Chicago public health officials have signed off on a Southeast Side company’s updated plan to cut emissions of brain-damaging manganese dust that regulators say pose a health risk to nearby residents.
At its storage terminal along the Calumet River, S.H. Bell Co. has agreed to “a number of aggressive proactive mitigation measures,” according to a letter from Chicago’s Department of Public Health. Under the plan, approved late last month, the company agrees to no longer store manganese-containing materials outdoors, suspend operations involving manganese in high-wind conditions and increase the number of dust-monitoring inspections.
“We expect all companies to comply with our strict environmental standards and are prepared to take all appropriate steps necessary to protect our residents and communities,” said Julie Morita, the city’s public health commissioner, in a statement.

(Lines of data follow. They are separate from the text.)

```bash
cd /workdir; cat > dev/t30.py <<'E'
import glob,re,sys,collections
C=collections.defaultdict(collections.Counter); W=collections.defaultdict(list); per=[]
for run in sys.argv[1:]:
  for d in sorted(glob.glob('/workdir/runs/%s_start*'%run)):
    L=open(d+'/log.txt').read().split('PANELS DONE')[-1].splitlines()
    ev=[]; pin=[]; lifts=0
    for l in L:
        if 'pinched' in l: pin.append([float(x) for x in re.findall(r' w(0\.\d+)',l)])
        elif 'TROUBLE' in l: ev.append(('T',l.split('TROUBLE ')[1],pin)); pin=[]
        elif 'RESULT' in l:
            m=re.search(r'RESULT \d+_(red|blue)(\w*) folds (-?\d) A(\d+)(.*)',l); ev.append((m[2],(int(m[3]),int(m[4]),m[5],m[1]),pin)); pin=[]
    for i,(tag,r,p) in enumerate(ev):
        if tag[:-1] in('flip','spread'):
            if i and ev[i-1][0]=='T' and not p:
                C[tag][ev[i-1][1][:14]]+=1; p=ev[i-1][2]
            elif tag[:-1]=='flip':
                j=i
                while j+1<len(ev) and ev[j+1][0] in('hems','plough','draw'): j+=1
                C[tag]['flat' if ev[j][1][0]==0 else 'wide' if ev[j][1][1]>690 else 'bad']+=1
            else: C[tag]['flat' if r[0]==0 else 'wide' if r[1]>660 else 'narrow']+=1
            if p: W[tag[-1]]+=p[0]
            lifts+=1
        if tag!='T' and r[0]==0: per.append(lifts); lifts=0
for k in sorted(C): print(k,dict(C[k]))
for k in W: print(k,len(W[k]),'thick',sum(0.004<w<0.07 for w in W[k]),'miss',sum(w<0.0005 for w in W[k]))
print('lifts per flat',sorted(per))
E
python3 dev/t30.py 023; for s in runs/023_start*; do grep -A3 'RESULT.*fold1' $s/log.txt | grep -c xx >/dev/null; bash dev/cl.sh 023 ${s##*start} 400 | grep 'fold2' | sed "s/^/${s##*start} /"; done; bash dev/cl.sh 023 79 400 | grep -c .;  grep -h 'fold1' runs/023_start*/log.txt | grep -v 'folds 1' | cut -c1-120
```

After reviewing an earlier version of the plan, the city notified S.H. Bell in August that it needed to submit a “more robust, quantifiable and protective” strategy to control pollutants, including manganese, a metal that is essential to steelmaking but that can cause neurological defects similar to Parkinson’s disease at high exposures, according to the Environmental Protection Agency. The notice came one week after the EPA cited the Pittsburgh-based company’s Chicago facility with violations of the Clean Air Act for exceeding federal health standards related to manganese.
The agency found average manganese concentrations that exceeded a federal threshold of 0.3 micrograms per cubic meter of air over a four-month period, which the EPA said created a health risk to residents living nearby. The facility is situated across the street from rows of single-family homes in the East Side neighborhood, a community of predominantly low-income and minority residents that spent years fighting for increased protection from lung-damaging petcoke dust stored at nearby sites.
Nearly 20,000 people, including more than 6,000 children, live within 1 mile of the company’s storage site.
The health department’s letter also states that average monthly concentrations of manganese at S.H. Bell have decreased since the city increased inspections at the facility following the EPA’s notice of violation.
“S.H. Bell is committed to ensuring a safe and healthy environment for the community and our employees,” the company said in a statement. “We worked closely with the city to develop our recently approved dust control plan that goes above and beyond local, state and federal regulations. The city of Chicago has among the strongest bulk material handling regulations in the nation, and we believe that all facilities in the region should also be in compliance.”
The decision on S.H. Bell’s plan came days after the city announced that it would require a nearby company to install air monitors to detect levels of manganese and other toxic metals. Watco Transloading, a competitor of S.H. Bell, now has three months to install the monitors at its facility 3 miles down the Calumet River.
Preliminary results from an ongoing University of Illinois at Chicago study of toxic metals on the Southeast Side found that children in the area have higher levels of manganese in their toenails than children in other parts of Chicago.
In addition to the UIC study, the federal Agency for Toxic Substances and Disease Registry is evaluating manganese data from air monitors that S.H. Bell was forced to install earlier this year as a result of previous violations.
Several Southeast Side advocacy groups have called on Chicago to ban the storage or handling of manganese in residential areas, including at S.H. Bell.